Hi, there is a common trend among people in both physical and online circles: the idea that not reproducing means less reproductive success, so it means less "evolutionary success" for the individual. On an isolated level, the first part is true. However, a lot of people attach value-judgements to this, and wonder whether they are betraying the species by choosing not to reproduce. A lot of intellectual people even consider if they're "dumbing down" the species. And a lot of people think this must constitute some kind of paradox: more intelligence means less reproduction.
There's a lot to be said about this. First is the good ol' (and kind of boring) idea that evolution is not going toward "higher" beings, but simply a change in inherited traits in a population among generations. However, this is not my point in this post.
What I want people to consider is how much variety there is between individuals: only 0.1% of DNA differ between two individuals from the species Homo sapiens. This means the other 99.9% is the same. Despite however much media, intellectuals, and individuals might focus on differences between people, the genome is 99.9% the same.
But what if the 0.1% is so vital that it exerts an outsized influence on the rest of the genome? Well, first of all, at some level it doesn't matter. There is a reason the phrase "evolution by natural selection" is often used, instead of just using the term natural selection. It's because evolution and natural selection are not interchangeable. As stated before, evolution is a change in inherited traits in the population between generations. This includes four forces: selection, mutation, migration, and genetic drift.
Selection, as is known, tends to preserve traits that are more adapted to their environment. Mutation is the spontaneous origination of a new variation in the genome. Migration is individuals migrating to or out of a population. And genetic drift is random variation that happens between generations due to chance.
These mechanisms, taken together, determine the change of inherited traits between generations. However vital, natural selection is by far not the only means.

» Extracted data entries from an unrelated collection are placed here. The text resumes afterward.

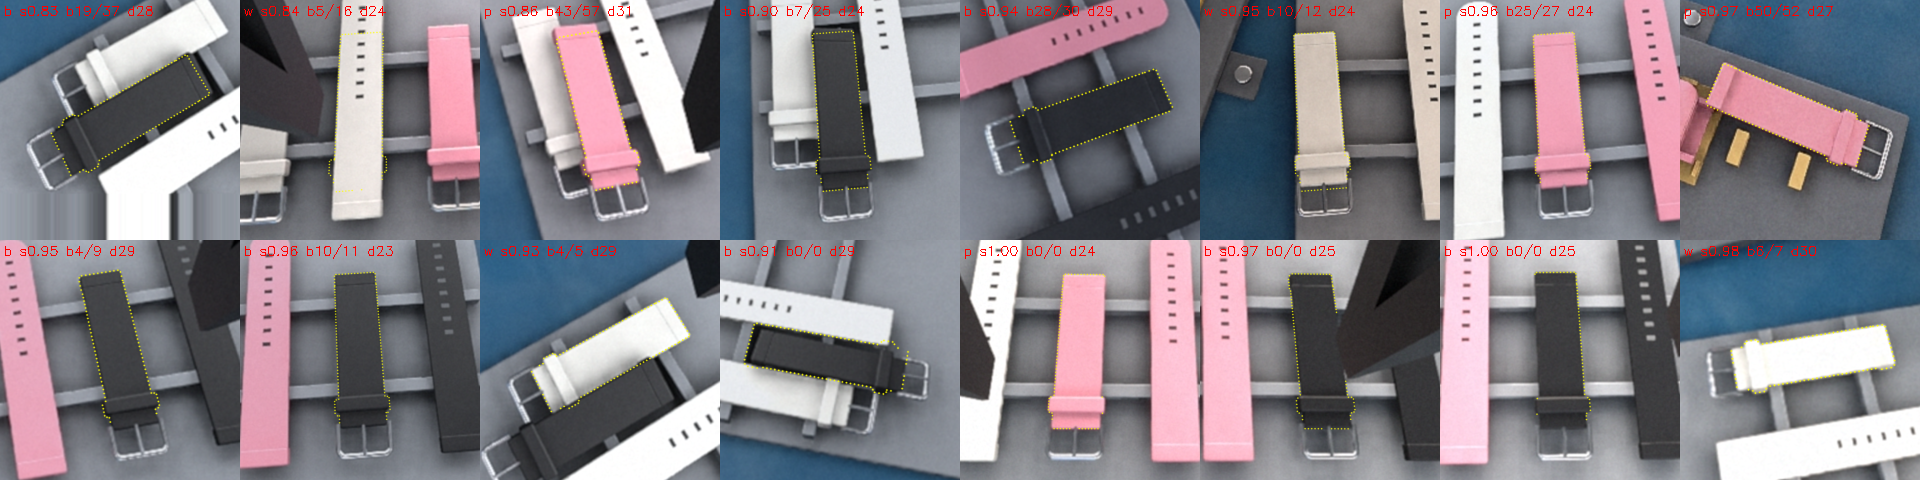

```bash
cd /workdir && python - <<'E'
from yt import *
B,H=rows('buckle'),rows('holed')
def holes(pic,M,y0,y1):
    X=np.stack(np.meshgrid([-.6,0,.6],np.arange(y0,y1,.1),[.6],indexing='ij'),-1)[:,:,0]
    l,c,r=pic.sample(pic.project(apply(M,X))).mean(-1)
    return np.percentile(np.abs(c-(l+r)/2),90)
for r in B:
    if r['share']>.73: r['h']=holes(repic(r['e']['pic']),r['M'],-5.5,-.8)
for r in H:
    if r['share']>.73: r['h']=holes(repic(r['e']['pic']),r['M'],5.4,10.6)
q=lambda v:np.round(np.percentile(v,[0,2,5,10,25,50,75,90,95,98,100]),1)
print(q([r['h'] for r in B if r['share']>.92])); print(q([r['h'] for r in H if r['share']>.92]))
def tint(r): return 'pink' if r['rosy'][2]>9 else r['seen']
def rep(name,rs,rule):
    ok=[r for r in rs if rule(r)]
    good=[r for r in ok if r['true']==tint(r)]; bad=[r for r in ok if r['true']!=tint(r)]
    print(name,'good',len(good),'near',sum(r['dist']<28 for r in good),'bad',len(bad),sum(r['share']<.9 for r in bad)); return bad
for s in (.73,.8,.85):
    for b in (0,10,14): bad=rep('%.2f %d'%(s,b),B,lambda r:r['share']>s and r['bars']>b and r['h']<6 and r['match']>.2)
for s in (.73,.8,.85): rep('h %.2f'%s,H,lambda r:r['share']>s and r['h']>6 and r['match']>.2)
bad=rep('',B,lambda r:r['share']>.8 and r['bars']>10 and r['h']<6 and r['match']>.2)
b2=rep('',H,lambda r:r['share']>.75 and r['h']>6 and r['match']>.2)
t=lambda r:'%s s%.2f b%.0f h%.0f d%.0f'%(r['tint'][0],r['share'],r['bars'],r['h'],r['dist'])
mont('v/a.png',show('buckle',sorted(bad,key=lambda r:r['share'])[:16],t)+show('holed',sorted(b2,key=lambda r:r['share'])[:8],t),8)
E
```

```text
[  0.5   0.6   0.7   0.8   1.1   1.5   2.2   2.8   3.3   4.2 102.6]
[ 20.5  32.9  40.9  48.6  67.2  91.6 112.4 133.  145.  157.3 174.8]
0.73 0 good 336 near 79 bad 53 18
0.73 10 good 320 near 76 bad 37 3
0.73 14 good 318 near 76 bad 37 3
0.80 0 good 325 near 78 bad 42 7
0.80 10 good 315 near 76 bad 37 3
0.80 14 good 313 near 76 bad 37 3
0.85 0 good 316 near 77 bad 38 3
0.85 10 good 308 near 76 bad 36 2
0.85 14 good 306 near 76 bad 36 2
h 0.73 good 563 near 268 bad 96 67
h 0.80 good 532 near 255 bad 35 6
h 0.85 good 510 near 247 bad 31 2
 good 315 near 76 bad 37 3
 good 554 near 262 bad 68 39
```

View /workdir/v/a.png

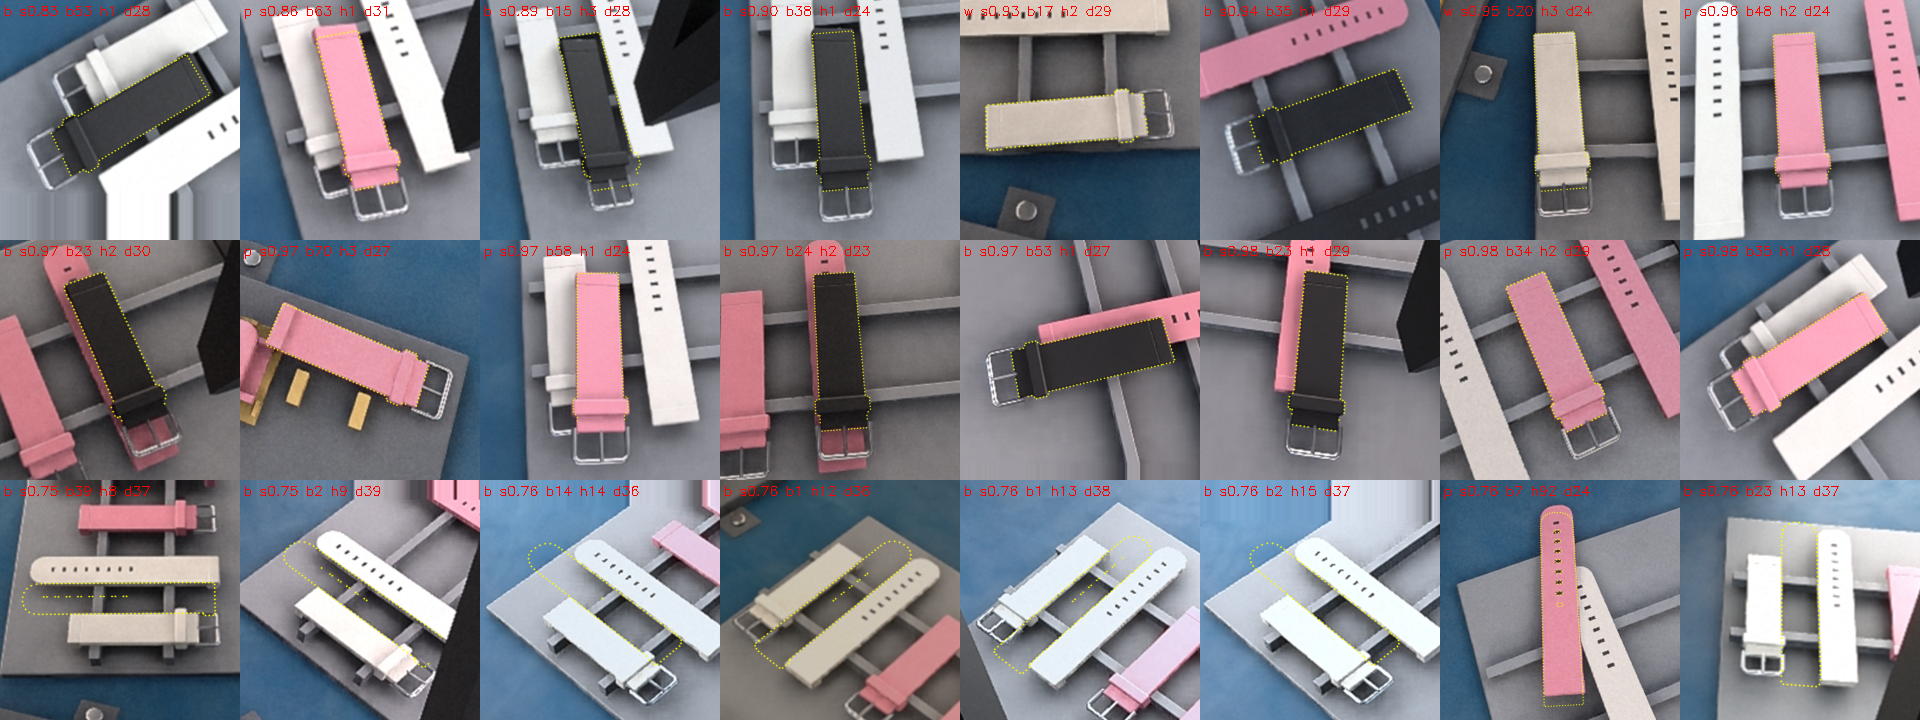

But-wait?! You were talking about populations, and not individuals. Why?
Well, it's because evolution makes the most sense at population level. You can't really examine the change of traits on an individual level. It's micro of the micro of the microevolution. Furthermore, at macro level (species to species evolution; speciation) it's populations that evolve, not individuals.
This is another key takeaway: in evolution, populations matter the most, not individuals.
Other than the 99.9% sameness in DNA, you can also see this in the genome structure. For the most part, we share the same number of chromosomes, structured in the same way, with genes interspersed at places that are mostly at the same part.
Supporting this, here are the current known numbers of genes in the genome, according to different sources. There is no evidence that the number of these genes differ significantly between individuals. Sure, the variations (alleles) of the exact content change very often. But not the existence of the genes themselves.
So, we not only share vast majority of the same DNA, but the way DNA and genes are structured is also almost exactly the same.
Let's summarize what I've said so far.
- Population level evolution matters the most in evolution.
- We share 99.9% of our DNA.
- We have almost the exact same genome structure.
- We have virtually the same genes (but not alleles).
Why have I said all this? Created this topic?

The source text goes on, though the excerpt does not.